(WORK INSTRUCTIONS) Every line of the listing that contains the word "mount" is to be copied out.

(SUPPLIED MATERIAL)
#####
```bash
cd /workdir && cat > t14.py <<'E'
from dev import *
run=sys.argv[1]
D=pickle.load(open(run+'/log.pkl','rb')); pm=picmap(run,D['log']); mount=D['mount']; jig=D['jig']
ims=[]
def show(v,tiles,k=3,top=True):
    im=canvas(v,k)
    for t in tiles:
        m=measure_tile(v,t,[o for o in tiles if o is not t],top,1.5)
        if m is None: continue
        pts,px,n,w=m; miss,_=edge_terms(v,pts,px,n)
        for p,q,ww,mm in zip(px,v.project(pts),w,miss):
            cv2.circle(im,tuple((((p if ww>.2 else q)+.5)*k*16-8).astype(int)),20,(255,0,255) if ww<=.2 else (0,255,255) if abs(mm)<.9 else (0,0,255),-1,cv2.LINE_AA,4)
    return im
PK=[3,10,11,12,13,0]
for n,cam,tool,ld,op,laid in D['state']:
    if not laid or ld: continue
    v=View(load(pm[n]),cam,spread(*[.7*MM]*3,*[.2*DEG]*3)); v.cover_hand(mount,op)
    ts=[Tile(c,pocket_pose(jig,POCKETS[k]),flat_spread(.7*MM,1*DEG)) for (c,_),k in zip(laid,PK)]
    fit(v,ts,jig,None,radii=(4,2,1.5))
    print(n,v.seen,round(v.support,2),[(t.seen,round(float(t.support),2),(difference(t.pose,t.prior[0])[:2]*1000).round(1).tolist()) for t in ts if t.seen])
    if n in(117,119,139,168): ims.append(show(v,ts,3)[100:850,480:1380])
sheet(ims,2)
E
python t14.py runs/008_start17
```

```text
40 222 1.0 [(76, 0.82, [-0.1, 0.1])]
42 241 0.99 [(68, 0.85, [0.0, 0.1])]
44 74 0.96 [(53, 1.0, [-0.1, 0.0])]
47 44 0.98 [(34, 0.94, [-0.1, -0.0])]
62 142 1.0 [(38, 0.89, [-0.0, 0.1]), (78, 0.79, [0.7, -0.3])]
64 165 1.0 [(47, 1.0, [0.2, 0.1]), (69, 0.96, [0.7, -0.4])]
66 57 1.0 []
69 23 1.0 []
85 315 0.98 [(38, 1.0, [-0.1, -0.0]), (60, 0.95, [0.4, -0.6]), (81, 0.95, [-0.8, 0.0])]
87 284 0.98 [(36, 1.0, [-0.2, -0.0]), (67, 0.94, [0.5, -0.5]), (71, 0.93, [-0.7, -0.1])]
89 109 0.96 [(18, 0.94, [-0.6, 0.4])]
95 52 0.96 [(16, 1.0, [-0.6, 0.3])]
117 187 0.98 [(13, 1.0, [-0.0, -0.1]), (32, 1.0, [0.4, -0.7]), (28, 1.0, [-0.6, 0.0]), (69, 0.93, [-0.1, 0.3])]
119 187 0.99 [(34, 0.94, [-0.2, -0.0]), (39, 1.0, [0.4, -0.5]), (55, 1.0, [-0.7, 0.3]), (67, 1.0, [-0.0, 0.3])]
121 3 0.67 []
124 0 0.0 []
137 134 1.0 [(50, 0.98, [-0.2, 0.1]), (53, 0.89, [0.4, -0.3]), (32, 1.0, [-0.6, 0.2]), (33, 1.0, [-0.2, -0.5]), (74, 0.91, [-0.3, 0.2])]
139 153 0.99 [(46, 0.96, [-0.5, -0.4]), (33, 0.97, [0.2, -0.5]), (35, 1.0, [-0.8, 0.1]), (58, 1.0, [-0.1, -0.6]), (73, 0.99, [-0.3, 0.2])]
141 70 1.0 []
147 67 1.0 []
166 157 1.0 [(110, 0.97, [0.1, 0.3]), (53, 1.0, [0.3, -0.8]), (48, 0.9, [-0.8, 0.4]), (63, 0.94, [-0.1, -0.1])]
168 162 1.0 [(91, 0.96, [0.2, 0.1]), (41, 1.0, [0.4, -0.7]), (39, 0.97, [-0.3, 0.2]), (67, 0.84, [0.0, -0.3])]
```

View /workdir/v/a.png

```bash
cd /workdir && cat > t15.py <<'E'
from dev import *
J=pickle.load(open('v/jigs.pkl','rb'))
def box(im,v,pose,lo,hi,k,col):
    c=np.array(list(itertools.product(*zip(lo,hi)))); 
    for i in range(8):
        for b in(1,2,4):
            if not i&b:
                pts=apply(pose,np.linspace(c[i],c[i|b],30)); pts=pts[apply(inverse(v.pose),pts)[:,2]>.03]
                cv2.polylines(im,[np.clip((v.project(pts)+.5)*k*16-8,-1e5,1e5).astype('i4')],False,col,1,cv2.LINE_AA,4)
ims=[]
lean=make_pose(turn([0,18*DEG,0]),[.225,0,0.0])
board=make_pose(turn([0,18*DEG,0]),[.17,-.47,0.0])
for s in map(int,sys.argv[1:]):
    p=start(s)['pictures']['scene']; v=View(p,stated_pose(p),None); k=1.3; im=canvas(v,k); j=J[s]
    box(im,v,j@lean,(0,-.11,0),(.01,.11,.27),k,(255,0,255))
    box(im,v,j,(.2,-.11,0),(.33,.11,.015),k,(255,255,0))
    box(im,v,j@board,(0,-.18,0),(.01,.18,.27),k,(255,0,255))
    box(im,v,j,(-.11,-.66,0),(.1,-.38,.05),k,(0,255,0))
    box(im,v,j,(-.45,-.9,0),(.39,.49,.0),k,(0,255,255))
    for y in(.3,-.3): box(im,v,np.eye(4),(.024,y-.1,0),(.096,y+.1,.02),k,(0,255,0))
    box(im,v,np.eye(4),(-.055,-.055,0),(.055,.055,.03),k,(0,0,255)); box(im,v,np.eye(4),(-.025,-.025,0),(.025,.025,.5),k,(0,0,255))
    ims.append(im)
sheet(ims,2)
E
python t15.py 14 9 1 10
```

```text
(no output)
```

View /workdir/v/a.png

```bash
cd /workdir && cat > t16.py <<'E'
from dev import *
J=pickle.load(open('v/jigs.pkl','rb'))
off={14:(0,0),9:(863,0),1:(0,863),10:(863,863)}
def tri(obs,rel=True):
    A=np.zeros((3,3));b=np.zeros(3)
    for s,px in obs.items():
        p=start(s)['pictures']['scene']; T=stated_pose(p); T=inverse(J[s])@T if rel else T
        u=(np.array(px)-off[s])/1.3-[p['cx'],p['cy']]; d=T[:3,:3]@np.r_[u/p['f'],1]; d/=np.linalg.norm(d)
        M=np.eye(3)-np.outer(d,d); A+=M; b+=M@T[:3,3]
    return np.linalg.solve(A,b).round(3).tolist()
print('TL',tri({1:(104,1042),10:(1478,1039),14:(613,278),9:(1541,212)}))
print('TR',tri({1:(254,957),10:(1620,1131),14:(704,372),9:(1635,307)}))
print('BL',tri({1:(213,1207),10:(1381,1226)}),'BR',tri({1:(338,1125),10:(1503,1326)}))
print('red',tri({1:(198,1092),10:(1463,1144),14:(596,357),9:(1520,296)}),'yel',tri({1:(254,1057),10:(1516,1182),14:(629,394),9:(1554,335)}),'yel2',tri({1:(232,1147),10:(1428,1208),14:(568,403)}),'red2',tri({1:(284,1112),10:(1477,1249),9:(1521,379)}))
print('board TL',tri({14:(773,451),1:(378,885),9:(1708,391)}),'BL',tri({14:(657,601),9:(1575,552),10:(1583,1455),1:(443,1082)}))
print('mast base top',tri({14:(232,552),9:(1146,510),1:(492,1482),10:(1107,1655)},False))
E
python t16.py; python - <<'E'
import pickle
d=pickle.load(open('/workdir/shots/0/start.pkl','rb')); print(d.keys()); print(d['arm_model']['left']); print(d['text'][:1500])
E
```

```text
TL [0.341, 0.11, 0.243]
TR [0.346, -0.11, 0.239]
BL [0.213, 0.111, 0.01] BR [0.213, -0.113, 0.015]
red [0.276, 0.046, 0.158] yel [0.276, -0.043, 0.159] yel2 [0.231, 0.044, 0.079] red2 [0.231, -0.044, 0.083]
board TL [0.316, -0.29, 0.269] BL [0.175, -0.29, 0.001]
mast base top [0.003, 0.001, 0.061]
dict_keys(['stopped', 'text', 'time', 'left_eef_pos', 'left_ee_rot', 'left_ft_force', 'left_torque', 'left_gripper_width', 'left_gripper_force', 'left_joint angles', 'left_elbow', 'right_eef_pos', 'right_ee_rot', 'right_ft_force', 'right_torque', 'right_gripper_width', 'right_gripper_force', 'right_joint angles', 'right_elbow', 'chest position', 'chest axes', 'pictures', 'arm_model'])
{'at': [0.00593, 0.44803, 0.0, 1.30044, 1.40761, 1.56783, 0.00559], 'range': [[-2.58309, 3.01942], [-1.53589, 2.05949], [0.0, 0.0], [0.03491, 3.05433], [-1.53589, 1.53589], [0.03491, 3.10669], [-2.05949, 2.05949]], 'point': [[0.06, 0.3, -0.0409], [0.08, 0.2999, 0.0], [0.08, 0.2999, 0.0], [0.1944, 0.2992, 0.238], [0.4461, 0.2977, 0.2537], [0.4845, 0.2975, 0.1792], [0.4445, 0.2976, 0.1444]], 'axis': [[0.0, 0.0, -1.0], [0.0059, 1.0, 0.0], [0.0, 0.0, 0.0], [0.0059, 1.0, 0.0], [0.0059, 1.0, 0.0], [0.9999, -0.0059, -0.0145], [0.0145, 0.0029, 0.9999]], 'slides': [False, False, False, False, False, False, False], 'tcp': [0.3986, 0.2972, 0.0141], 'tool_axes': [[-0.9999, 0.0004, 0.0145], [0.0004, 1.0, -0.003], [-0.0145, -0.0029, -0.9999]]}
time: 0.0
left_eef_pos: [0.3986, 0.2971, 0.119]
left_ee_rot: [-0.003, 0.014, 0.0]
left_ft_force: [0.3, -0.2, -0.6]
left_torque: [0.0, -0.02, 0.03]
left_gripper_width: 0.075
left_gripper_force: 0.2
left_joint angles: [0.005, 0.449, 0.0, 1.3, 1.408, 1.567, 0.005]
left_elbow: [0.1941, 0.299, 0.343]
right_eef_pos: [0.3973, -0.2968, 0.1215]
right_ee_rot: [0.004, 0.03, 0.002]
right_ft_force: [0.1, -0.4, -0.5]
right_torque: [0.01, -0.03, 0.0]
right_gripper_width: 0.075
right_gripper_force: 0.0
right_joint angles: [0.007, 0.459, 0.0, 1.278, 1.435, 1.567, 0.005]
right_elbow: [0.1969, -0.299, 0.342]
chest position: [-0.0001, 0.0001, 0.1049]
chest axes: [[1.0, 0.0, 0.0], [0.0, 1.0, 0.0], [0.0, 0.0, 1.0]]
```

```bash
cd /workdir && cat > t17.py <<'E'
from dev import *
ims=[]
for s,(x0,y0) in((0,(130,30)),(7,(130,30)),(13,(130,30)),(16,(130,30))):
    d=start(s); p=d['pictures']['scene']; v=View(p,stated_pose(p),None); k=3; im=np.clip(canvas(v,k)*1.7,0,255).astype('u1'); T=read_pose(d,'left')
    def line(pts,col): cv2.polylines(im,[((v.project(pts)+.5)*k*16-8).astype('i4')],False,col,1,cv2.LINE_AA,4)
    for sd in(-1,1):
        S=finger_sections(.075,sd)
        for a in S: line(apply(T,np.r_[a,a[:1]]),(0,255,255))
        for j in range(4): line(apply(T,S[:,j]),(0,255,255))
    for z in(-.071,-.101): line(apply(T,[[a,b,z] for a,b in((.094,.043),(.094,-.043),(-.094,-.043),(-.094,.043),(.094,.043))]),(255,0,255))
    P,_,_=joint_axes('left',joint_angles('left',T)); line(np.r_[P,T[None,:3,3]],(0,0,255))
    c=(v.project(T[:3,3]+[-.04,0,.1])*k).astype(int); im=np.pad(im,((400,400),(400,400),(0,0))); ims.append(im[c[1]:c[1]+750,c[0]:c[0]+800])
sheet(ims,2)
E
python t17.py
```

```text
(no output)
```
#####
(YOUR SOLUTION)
D=pickle.load(open(run+'/log.pkl','rb')); pm=picmap(run,D['log']); mount=D['mount']; jig=D['jig']
    v=View(load(pm[n]),cam,spread(*[.7*MM]*3,*[.2*DEG]*3)); v.cover_hand(mount,op)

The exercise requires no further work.